Yes thats what I thought, then I realised that was just the list price - not the "after speccing up with must-have options" price. So lets say at least £45k - or nearer £50k if you're splashing out. Simply ludicrous.

I wonder if and when the five-cylinder engine will make it into the Golf though - that would make a nice limited-edition ultra fast Golf model above the R.

10 January 2011

And for the not beautiful 5 doors A3...

10 January 2011

My glass is definitely half full on the RS3, not half empty. A fully specced VW Golf R costs around £43K. A TT-RS comes in at £46K before you've added anything to it. So, the £39K price of the RS3 isn't that bad, especially considering that it comes laden with a very high level of standard equipment including Satnav, alloy wheels, leather, and rear parking sensors. Indeed, the only major optional extra is the matt aluminium pack which weighs in at £668. So, the the price is not only good value compared to the Golf R, but you really don't need to add anything. Considering that the M3 costs well north of £50K and the RS5 costs almost £60K, i don't think the price is too bad. I have only three small gripes about this car. One, it has taken ages to release the RS3; it should have arrived at least a year ago. Two, I would have liked to have seen a more aggressive body kit with blistered wheel arches that would have done to the A3 what the Lancia Integrale did to a humble Delta all those years ago. Three, I would have liked to have seen magnetic ride offered as an option as I fear the standard suspension may prove to be too hard on UK roads. All things considered, I think the engine and new 7-speed hi-torque S-tronic gearbox are truly excellent and are what make this car worth buying irrespective of its imminent replacement date.

10 January 2011

Not difficult to spec the Golf R to over 37k, makes the Audi a bargain no?

10 January 2011

As someone who likes proper quick cars, wants room for stuff like dogs, but doesn't want something the size of a small county, this looks like my perfect next car.

jer

10 January 2011

Belting drive train and seats, would love to see much more of it. Is it true it's based on the US 5 cylinder Jetta?

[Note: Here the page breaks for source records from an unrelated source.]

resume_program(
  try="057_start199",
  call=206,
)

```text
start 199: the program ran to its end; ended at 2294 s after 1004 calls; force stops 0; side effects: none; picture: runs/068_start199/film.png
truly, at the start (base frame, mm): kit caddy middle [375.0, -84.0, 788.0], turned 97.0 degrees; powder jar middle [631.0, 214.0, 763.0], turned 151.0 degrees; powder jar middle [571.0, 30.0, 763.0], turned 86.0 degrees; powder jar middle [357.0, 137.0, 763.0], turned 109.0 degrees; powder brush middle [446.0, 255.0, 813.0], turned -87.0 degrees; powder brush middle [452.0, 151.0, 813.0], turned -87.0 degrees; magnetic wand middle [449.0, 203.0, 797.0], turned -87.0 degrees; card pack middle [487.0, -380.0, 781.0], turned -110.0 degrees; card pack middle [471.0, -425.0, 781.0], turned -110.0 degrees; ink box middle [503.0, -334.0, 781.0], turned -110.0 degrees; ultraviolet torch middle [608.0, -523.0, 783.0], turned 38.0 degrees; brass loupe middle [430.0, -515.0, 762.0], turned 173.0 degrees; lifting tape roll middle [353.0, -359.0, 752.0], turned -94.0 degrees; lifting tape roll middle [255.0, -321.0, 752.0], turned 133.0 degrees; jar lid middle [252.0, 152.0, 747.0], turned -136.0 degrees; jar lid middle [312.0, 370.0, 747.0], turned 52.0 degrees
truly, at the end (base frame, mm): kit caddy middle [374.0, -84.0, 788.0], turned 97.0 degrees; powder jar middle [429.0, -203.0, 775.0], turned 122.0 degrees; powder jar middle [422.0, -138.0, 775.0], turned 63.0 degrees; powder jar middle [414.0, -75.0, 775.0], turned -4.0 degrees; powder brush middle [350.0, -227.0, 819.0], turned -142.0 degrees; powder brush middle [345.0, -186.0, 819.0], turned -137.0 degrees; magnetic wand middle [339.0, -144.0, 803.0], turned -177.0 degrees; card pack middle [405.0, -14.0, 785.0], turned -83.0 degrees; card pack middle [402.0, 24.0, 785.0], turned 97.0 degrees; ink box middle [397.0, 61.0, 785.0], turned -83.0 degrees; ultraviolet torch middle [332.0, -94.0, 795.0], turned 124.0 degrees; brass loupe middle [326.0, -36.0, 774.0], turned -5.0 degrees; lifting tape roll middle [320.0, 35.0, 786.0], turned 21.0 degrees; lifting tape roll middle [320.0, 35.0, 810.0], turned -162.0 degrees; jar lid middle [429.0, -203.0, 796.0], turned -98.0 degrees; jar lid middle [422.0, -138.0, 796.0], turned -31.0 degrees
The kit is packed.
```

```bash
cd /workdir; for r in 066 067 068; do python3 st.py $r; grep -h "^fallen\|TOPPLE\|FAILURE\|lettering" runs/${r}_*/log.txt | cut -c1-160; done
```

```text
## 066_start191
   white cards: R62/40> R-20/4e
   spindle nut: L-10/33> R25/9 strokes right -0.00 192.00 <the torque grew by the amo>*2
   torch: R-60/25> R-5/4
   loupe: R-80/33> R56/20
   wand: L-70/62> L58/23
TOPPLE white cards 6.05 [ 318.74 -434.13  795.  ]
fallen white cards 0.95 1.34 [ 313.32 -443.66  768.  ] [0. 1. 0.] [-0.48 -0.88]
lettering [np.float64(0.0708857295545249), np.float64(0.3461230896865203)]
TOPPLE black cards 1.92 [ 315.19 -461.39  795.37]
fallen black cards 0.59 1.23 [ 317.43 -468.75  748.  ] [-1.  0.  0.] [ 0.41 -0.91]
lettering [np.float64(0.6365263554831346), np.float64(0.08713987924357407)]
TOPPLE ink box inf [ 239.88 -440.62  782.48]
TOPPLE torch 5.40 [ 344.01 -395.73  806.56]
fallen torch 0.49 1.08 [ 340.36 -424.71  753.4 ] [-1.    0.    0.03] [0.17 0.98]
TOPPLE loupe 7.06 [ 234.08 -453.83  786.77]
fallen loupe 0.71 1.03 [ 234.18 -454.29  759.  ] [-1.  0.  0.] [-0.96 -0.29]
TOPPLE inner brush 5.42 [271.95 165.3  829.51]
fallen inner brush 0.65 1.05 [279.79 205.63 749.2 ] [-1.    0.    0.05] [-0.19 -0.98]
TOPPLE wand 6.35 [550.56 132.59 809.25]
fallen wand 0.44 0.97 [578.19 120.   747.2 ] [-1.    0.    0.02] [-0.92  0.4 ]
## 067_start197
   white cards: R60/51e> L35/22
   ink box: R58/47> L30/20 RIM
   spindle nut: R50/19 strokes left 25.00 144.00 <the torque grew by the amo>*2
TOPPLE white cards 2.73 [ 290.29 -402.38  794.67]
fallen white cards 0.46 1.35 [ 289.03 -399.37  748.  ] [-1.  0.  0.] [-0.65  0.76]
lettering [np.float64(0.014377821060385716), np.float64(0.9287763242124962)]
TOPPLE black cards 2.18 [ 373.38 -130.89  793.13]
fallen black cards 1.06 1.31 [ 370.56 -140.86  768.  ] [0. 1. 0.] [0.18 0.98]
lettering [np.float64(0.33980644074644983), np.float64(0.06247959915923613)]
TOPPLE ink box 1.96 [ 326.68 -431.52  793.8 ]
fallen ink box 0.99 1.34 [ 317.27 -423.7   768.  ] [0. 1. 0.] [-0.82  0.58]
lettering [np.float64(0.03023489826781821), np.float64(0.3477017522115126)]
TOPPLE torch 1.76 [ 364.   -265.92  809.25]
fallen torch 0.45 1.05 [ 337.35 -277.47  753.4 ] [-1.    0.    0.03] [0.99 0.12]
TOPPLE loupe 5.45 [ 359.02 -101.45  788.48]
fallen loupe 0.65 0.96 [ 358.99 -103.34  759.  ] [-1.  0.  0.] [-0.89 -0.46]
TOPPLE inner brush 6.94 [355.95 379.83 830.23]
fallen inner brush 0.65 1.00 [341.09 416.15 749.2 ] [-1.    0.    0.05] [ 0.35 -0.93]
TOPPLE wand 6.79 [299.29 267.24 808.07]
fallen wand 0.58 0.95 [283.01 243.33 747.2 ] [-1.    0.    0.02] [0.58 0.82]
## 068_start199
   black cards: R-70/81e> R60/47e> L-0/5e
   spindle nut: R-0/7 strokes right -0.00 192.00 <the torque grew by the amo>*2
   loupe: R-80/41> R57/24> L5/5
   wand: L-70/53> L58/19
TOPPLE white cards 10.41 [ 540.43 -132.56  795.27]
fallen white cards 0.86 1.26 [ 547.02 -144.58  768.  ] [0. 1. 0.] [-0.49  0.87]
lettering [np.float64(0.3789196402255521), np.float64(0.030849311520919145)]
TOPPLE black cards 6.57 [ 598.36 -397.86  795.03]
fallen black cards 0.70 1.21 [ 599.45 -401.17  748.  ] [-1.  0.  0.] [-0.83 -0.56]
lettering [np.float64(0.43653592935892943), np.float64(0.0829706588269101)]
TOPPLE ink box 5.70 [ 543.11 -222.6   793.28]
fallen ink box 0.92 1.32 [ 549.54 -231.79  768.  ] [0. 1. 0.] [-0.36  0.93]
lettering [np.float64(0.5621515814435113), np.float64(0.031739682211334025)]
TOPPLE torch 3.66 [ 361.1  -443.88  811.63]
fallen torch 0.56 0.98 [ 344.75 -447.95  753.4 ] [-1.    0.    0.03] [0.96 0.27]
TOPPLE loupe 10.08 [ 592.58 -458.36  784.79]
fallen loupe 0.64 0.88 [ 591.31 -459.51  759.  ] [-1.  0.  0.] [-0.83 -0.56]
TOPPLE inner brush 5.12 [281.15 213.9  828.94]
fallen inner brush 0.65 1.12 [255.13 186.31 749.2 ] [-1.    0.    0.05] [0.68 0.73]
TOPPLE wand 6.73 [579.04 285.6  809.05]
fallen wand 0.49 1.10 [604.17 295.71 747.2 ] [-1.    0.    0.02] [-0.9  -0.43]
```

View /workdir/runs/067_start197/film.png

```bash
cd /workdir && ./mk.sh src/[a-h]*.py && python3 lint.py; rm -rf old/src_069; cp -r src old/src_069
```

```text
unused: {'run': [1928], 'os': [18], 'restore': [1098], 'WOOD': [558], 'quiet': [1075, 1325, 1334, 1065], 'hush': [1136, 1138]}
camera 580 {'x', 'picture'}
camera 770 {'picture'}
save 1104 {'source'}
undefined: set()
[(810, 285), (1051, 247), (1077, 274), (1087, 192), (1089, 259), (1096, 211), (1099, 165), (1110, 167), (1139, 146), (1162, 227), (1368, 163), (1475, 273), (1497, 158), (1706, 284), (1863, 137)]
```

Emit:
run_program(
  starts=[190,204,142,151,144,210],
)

... The leather look so much finer than some alternatives.

As for the money seems where the market is for a premium engine, Audi I'm sure have done their homework and there are people prepared to spend their £40k on an A3. I'd guess (for that's what it is) it will cost in deprec 8k in the first year. They'll settle at 23-25k in 3 years.

10 January 2011

[quote jer]Is it true it's based on the US 5 cylinder Jetta? [/quote]

Yes and no. The achitecture is the same, but reinforced and made in a much stronger yet lighter CGI iron, it's not comparable. And the head is, I hear, very similar to that of the Lambo V10.

I'm stating to like it much, will make a great sleeper car...

10 January 2011

This is why the Focus RS should have been 4WD

R32

10 January 2011

[quote brakedust]So, the the price is not only good value compared to the Golf R, but you really don't need to add anything.[/quote]

I disagree - the price is not good value compared to a Golf R. The Golf R 5-door is listed at £31,680 which is £8,220 less than the RS3 in standard form with no factory extras. A like-for-like comparison.

[quote brakedust]A fully specced VW Golf R costs around £43K.[/quote]

That may be true, but comparing a fully-specced Golf R with a basic RS3 is not a like-for-like comparison. The RS3 Price List on the Audi UK website shows a whole raft of options for the RS3 (this is an Audi after all, and we know how Audi loves to fleece it's customers for extra dosh - even RS customers). Metallic paint £510, Audi exclusive paint £1735 or Audi customised paint £2,450. Audi Exclusive floor mats £450! Design Pack £2,895... I could go on but there's too much to list. I managed to spec "my RS3" on the Audi configurator to £51, 175 - yes £51,175. And that's without choosing any of the hugely expensive "Audi Exclusive" options.

I rest my case, a fully loaded RS3 is well over £51k and rather a bit more expensive than an equivelant fully-loaded Golf R.